Roxy69 · 03/06/2021 23:18

Unfortunately unless you want to leave your husband the only answer is to tell him, calmly, that this is the last time. You should not be vindictive or nasty about them as they are his parents. But you mustn't continue like this as matters will only get worse and cause even more trouble. It seems they can't be very empathetic to do this to you. It's going to be hard but unless you give in, it's the only way.

converseandjeans · 03/06/2021 23:32

YANBU I have Mum with me for a week and I'm a bit worn out mentally from having zero down time. She is easy in all honesty but it's just the lack of down time that's wearing.

CokeDrinker · 04/06/2021 10:20

Do they pay anything to household food/utilities? Do they offer to cook? Do they offer to go out and pick up/pay for takeaway? Do they pay for days out somewhere? Do they do any housework?

If the answer is no to most/all of these, then they are scrounging off you and taking the piss. One thing they can 'learn' is that one month is more than enough. Three, is rudeness personified. Your mother expects you to be a good little woman and cave. Your 'D'H doesn't give a flying shit about your feelings. What the F are you still doing with him? Tell him they stay one month absolute absolute maximum or your marriage is over. (I'd also say once every two years, not every year). I wonder how your H would feel if your mother was in his face 24/7 for three months.

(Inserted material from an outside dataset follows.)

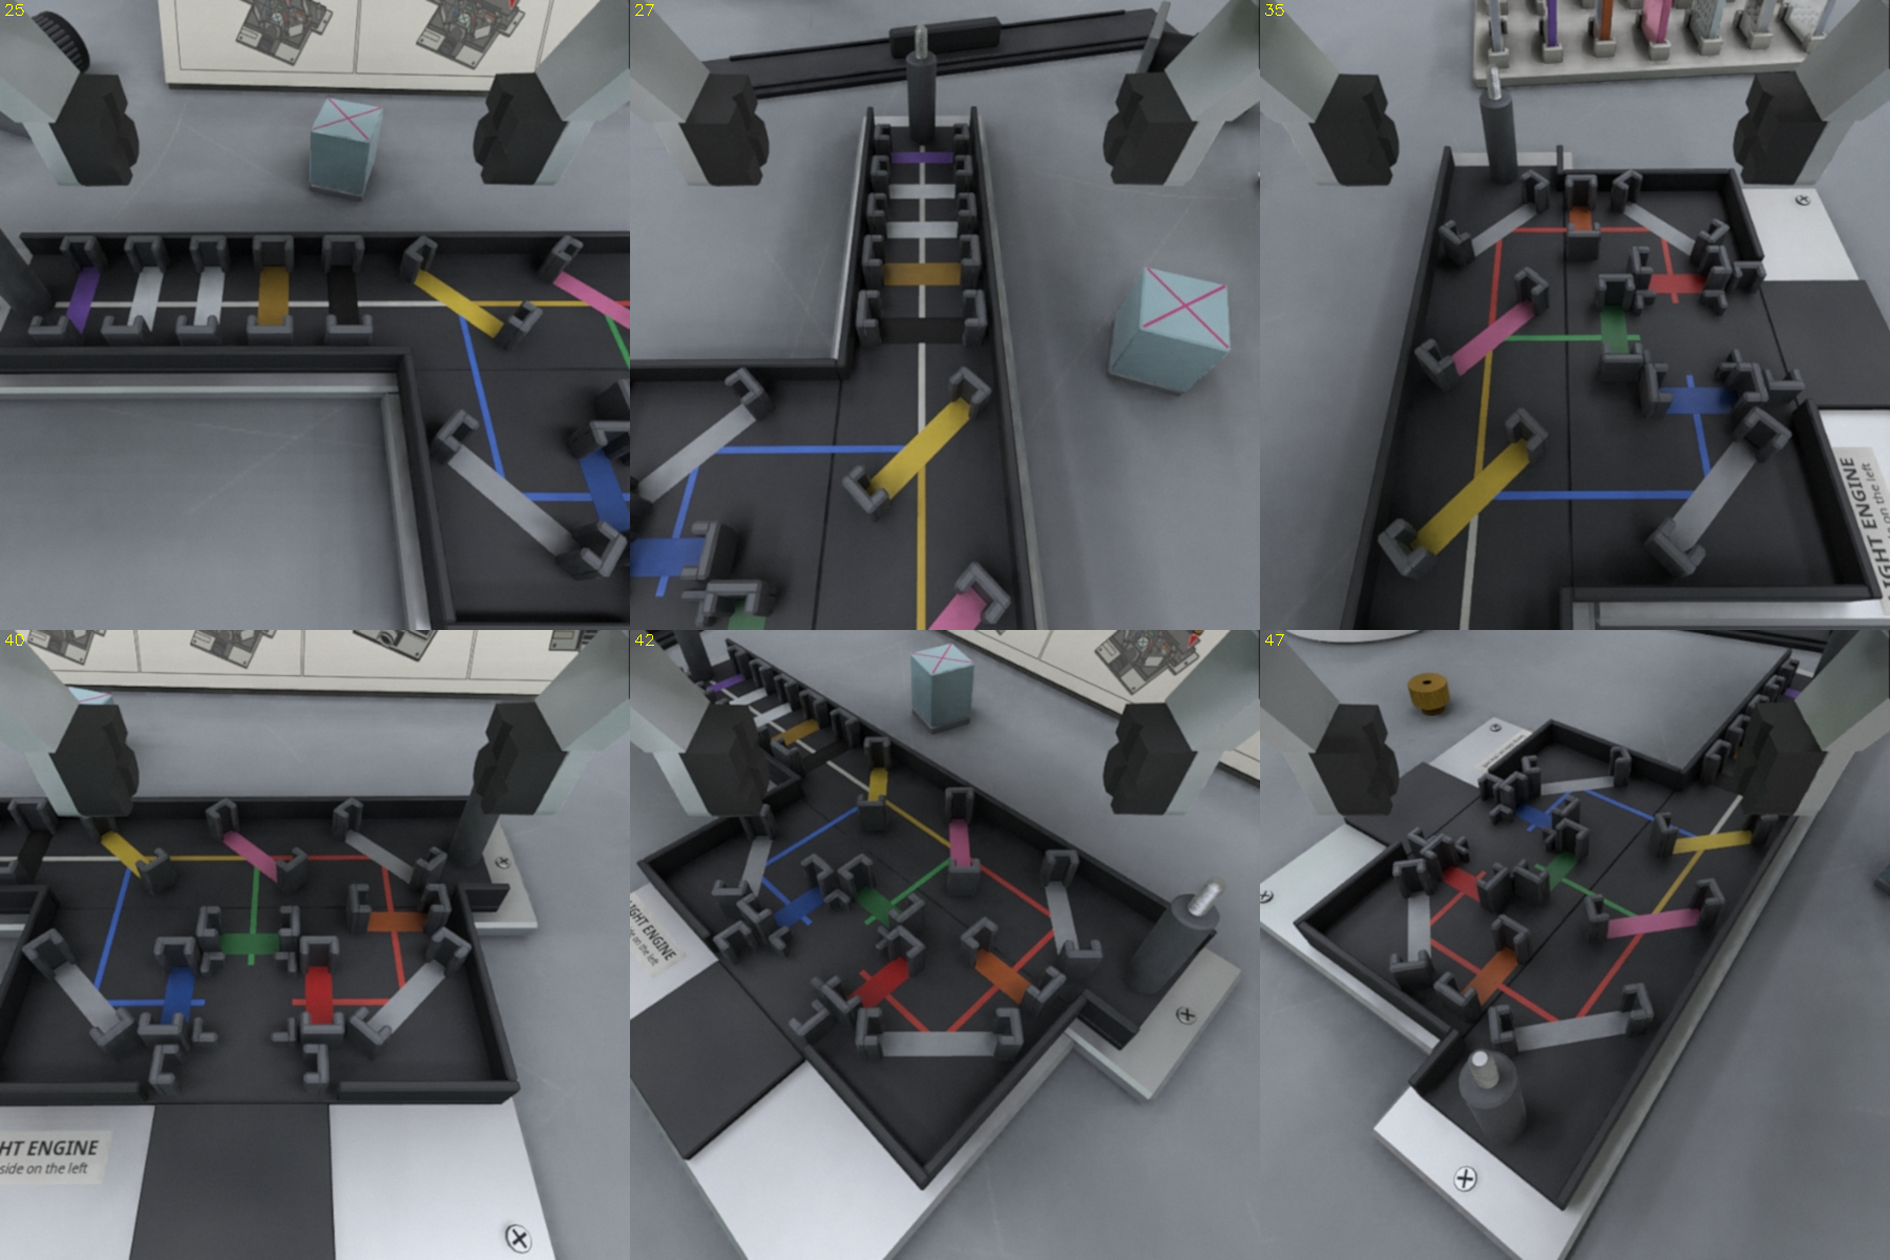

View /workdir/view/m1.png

thelonghaul · 04/06/2021 10:56

I couldn't have my best friend stay as a guest for 3 months every year. Presumably your ILs made the decision to live away from family. Why are you expected to facilitate when it suits them to come back to see them? They need to take responsibility for their life decisions and your DH needs to accept the decision they made about being elsewhere. They can move back. They can rent (AirBnB?). They can stay nearby in a cheap hotel. All of which would allow them to see you DH. Or maybe you could visit them for 3 months?!!! See how well that idea goes down!